Kemudian, Fraksi PKS diwakili oleh Fitriani Rifai menuturkan, terdapat beberapa pergeseran penambahan anggaran yang cukup signifikan dalam pembahasan perubahan APBD 2023 tidak lepas dari kondisi keuangan daerah.

Harapannya, setiap satuan kerja perangkat daerah Kota Kendari dapat mengelola anggaran APBD 2023 dan mengacu pada prinsip efisiensi, efektifitas, dan disiplin anggaran yang tepat waktu dan tepat sasaran sesuai apa yang telah direncanakan dan disepakati.

Fraksi PDI Perjuangan, melalui La Ode Lawama mengatakan, Organisasi Perangkat Daerah (OPD) agar bersama-sama bersinergi meningkatkan pendapatan daerah khususnya pendapatan asli daerah (PAD).

Baca Juga: Gubernur Ali Mazi Target Pendapatan Daerah Rp 4,5 Triliun Tahun Depan

"Untuk retribusi kita harapkan adanya ketegasan OPD. Terkait hal ini Satpol PP Kendari untuk menertibkan parkir liar, karena pernah saya temukan yang mengatasnamakan aparat," ujarnya dalam rapat paripurna yang berlangsung di gedung DPRD Kota Kendari, Senin (11/9/2023).

Pada kesempatan yang sama, Penjabat (Pj) Wali Kota Asmawa Tosepu menuturkan, dengan disetujuinya Perubahan APBD 2023, dapat memberi ruang gerak bagi percepatan pelaksanaan program kegiatan pembangunan dan peningkatan pelayanan masyarakat Kota Kendari.

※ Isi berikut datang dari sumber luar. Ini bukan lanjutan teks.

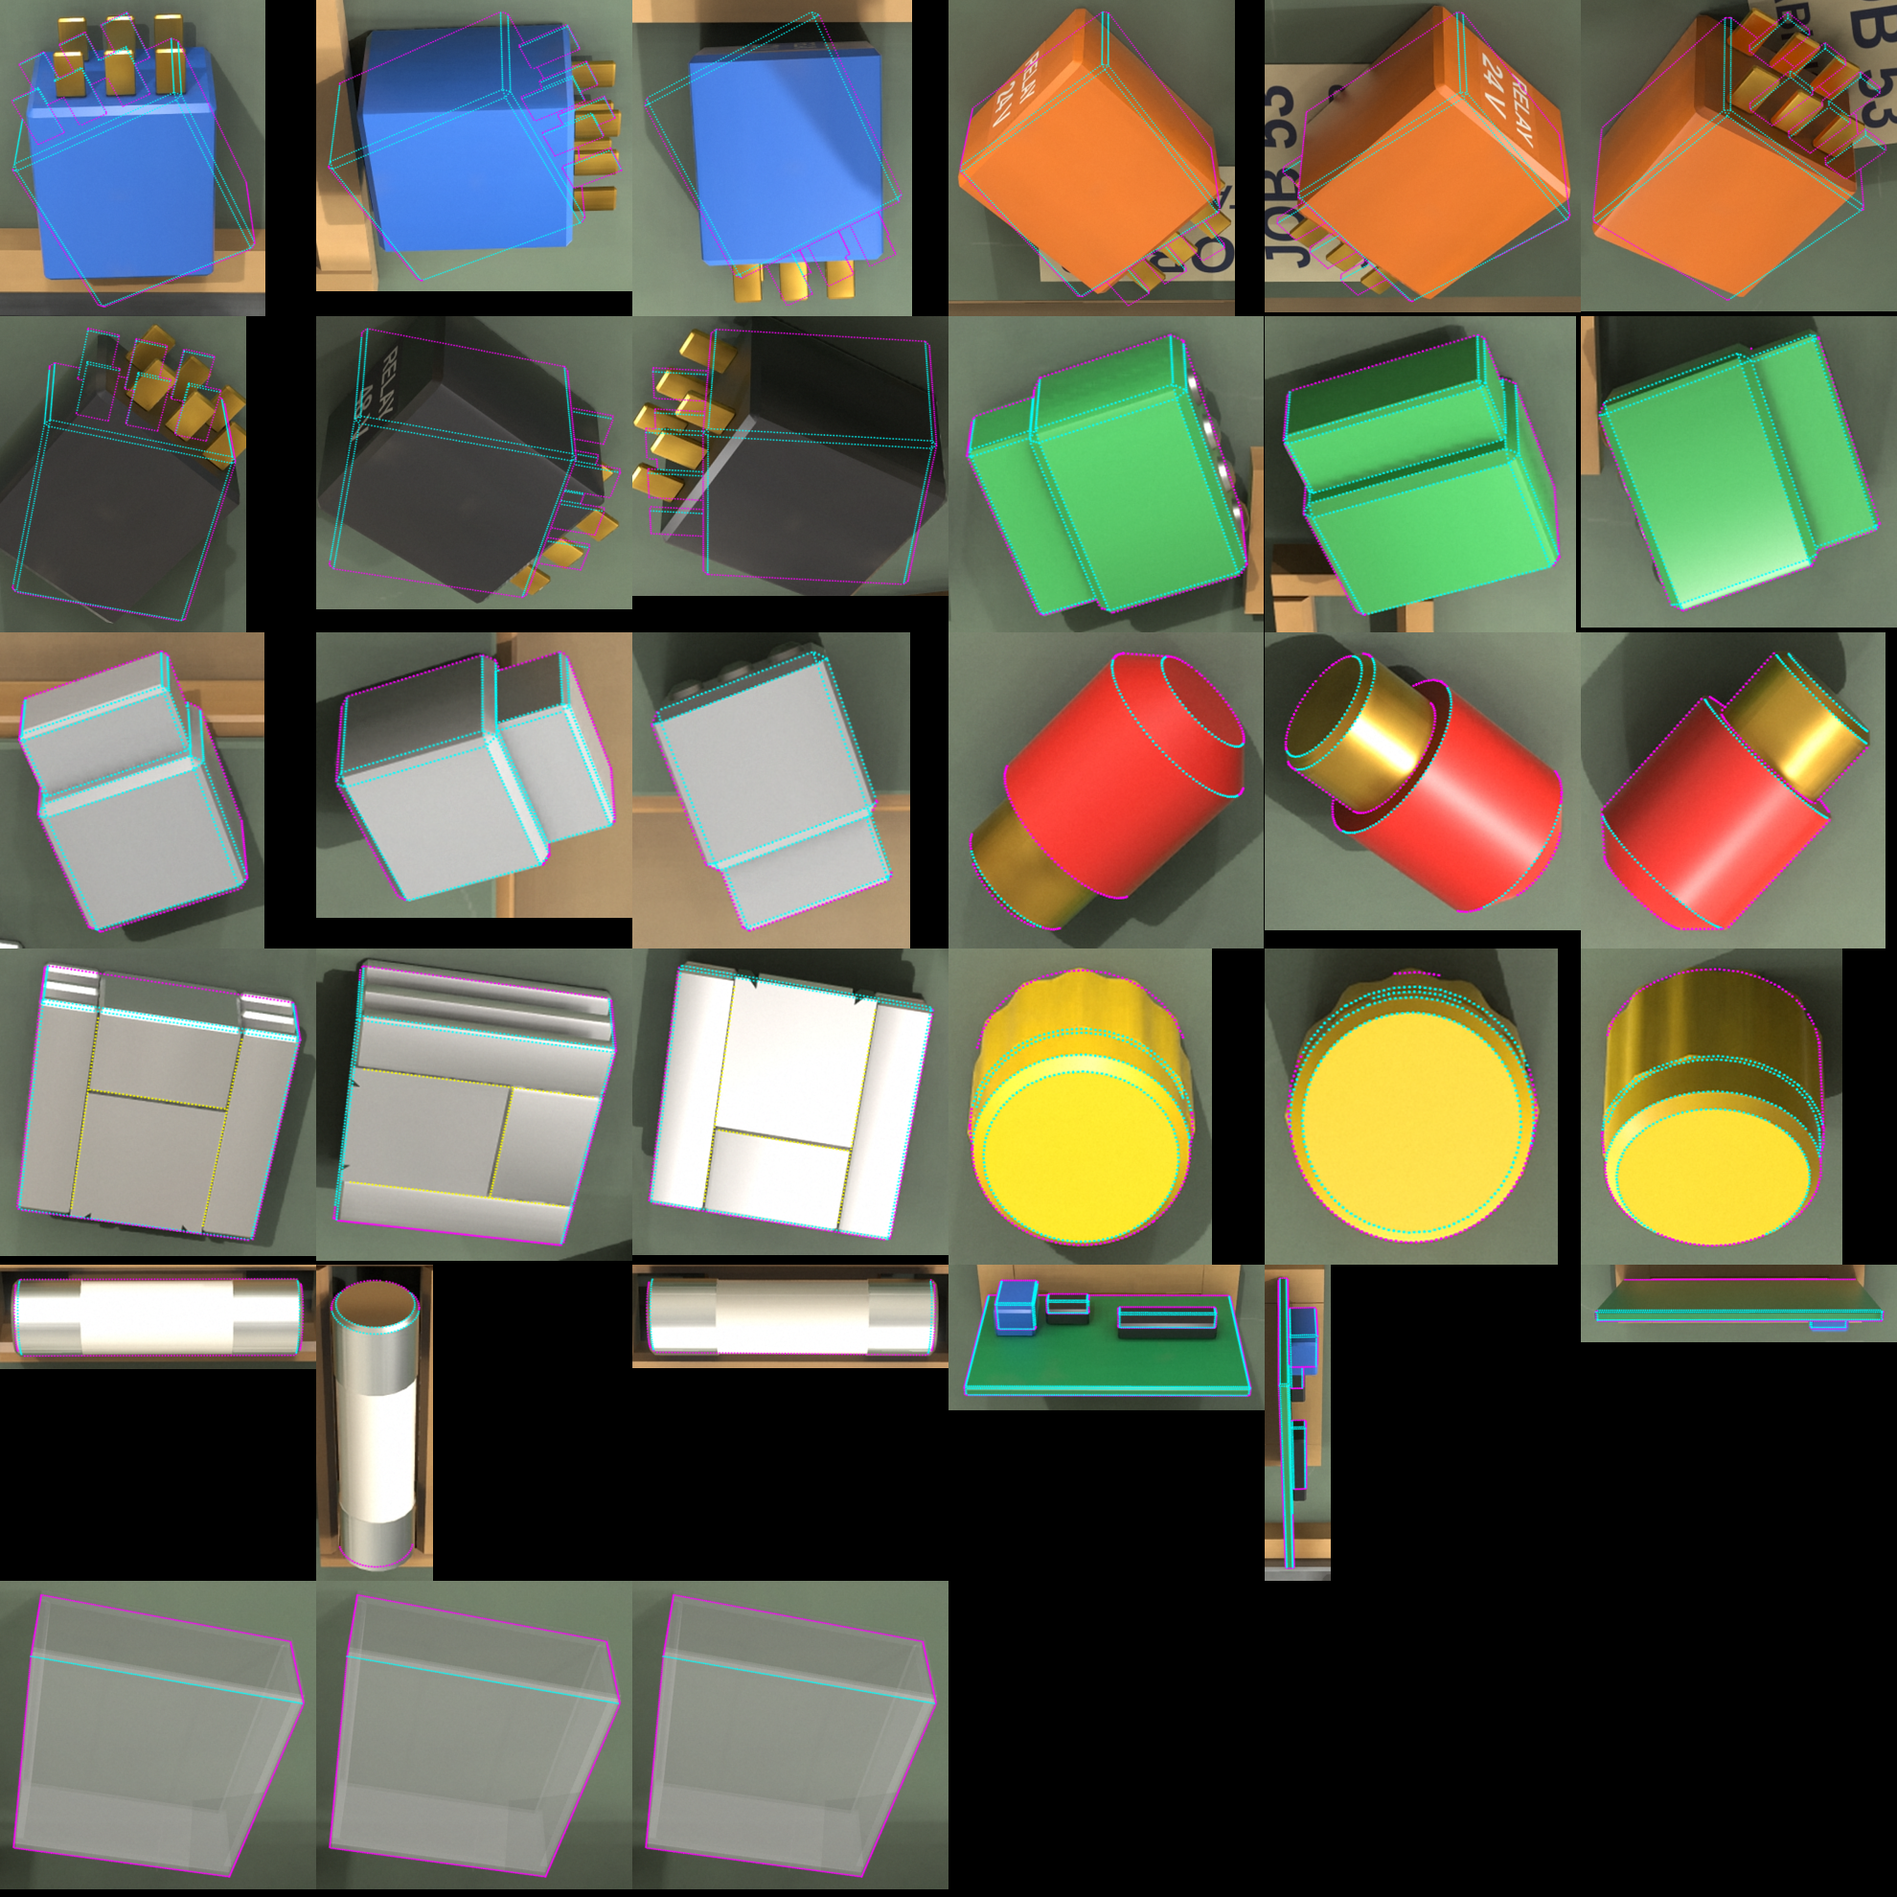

"Berkaitan dengan peningkatan PAD, adalah hal yang normatif untuk terus dicarikan jalan bagaimana pendapatan daerah meningkat," ucapnya.

Pihaknya menyadari, fraksi-fraksi DPRD Kota Kendari ingin pendapatan Kota Kendari optimal karena PAD adalah salah satu roh penyelenggaraan pemerintah. Selain itu, potensi di Kota Kendari belum digali secara keseluruhan.

Baca Juga: Bupati Kolaka Utara: Pendapatan Daerah Tahun 2021 Lampaui Target

Oleh karena itu, Asmawa Tosepu menekankan, harus ada upaya dari semua OPD untuk mengelola PAD.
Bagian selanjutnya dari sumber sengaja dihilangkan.